Quel giorno pioveva a Sox Valley. Era il primo giorno di autunno. La pioggia batteva sulle prime foglie cadute sulla strada. Ricordo tutta quella gente che mi abbracciava cercando di confortarmi, le parole inutili, le lacrime che non riuscivo a trattenere.
Cercavo di convincermi che mio padre si trovasse in un posto migliore e che Dio, o chi per lui, l’avesse chiamato a sé e che adesso fosse una specie di Angelo che vegliava su di me. Che mi proteggeva, mi sapeva consigliare in tutto, mi parlava e mi teneva la mano sulla spalla rassicurandomi e asciugandomi le lacrime. Ma purtroppo non sentivo niente: nessuna voce, nessuna mano sulla spalla, nessun dolore.
Passai i mesi che seguirono a cercare l’immagine del suo volto, ma lo sognavo ancora in cucina seduto ad aspettarmi al ritorno da scuola, con quel sorriso di scherno e i suoi baffi grandi e neri.
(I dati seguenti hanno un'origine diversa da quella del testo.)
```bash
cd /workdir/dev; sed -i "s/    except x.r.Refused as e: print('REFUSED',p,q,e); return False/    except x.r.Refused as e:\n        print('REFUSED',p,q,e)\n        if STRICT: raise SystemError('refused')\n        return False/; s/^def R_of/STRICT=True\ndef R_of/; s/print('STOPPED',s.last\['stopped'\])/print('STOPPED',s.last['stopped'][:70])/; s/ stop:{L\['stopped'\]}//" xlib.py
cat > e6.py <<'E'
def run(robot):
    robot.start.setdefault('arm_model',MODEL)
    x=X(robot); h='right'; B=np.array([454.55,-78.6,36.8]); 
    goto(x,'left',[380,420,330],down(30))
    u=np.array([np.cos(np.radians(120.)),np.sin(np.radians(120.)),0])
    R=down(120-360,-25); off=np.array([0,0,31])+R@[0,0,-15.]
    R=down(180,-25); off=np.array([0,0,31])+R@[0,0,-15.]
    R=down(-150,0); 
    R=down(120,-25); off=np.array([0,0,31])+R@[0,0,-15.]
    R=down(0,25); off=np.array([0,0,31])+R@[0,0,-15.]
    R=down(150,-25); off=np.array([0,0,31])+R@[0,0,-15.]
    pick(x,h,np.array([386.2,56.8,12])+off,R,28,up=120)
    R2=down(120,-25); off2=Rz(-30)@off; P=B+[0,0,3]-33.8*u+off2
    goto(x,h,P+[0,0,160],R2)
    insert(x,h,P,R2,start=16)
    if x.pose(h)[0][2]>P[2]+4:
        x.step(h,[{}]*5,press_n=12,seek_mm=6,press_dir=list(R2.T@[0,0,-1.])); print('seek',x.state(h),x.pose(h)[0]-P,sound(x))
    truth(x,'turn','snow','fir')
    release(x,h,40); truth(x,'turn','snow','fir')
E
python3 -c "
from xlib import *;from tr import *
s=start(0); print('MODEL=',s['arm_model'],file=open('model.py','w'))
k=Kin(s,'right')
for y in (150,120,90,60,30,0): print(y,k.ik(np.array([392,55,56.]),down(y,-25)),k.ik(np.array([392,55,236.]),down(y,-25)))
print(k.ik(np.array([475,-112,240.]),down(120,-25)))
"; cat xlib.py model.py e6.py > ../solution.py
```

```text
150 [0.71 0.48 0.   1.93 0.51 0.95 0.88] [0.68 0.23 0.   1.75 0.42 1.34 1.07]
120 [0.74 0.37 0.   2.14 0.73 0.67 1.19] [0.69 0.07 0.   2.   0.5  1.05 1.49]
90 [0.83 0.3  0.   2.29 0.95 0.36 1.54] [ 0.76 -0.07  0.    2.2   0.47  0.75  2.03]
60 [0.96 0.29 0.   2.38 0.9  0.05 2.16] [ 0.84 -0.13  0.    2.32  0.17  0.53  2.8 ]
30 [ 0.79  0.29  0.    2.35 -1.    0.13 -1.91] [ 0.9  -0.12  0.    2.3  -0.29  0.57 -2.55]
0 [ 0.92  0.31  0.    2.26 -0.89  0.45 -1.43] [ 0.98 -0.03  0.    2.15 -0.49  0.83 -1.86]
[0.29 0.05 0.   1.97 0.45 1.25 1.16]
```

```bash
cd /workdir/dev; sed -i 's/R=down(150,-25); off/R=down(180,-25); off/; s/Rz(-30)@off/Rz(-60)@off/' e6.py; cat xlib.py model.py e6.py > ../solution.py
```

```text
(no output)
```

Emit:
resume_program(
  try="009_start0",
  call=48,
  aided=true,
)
Quando ero piccolina volevo sempre andare fra le sue braccia e giocavo con le sue enormi mani, ricordo ancora il suo profumo di tabacco muschiato.
Mio padre era innamoratissimo di mia madre, l’adorava, e in tanti anni non li avevo mai visti discutere. Avevano una complicità straordinaria.
La cosa che porterò sempre dentro al mio cuore è il suo ottimismo, anche nelle cose più negative trovava qualcosa di positivo e questo suo modo di essere mi trasmetteva forza e serenità.
Lui, solo e soltanto lui, mi faceva sentire una persona migliore. Quell’ottimismo adesso è oramai un ricordo lontano, assieme alla fiducia verso il prossimo.
Dopo la sua morte tutte le persone che conoscevo continuavano a ripetermi che sono disgrazie che nella vita accadono per insegnarti qualcosa, perché noi siamo parte di un chissà quale Disegno Divino, la vita ci mette alla prova e bisogna sempre rialzarsi.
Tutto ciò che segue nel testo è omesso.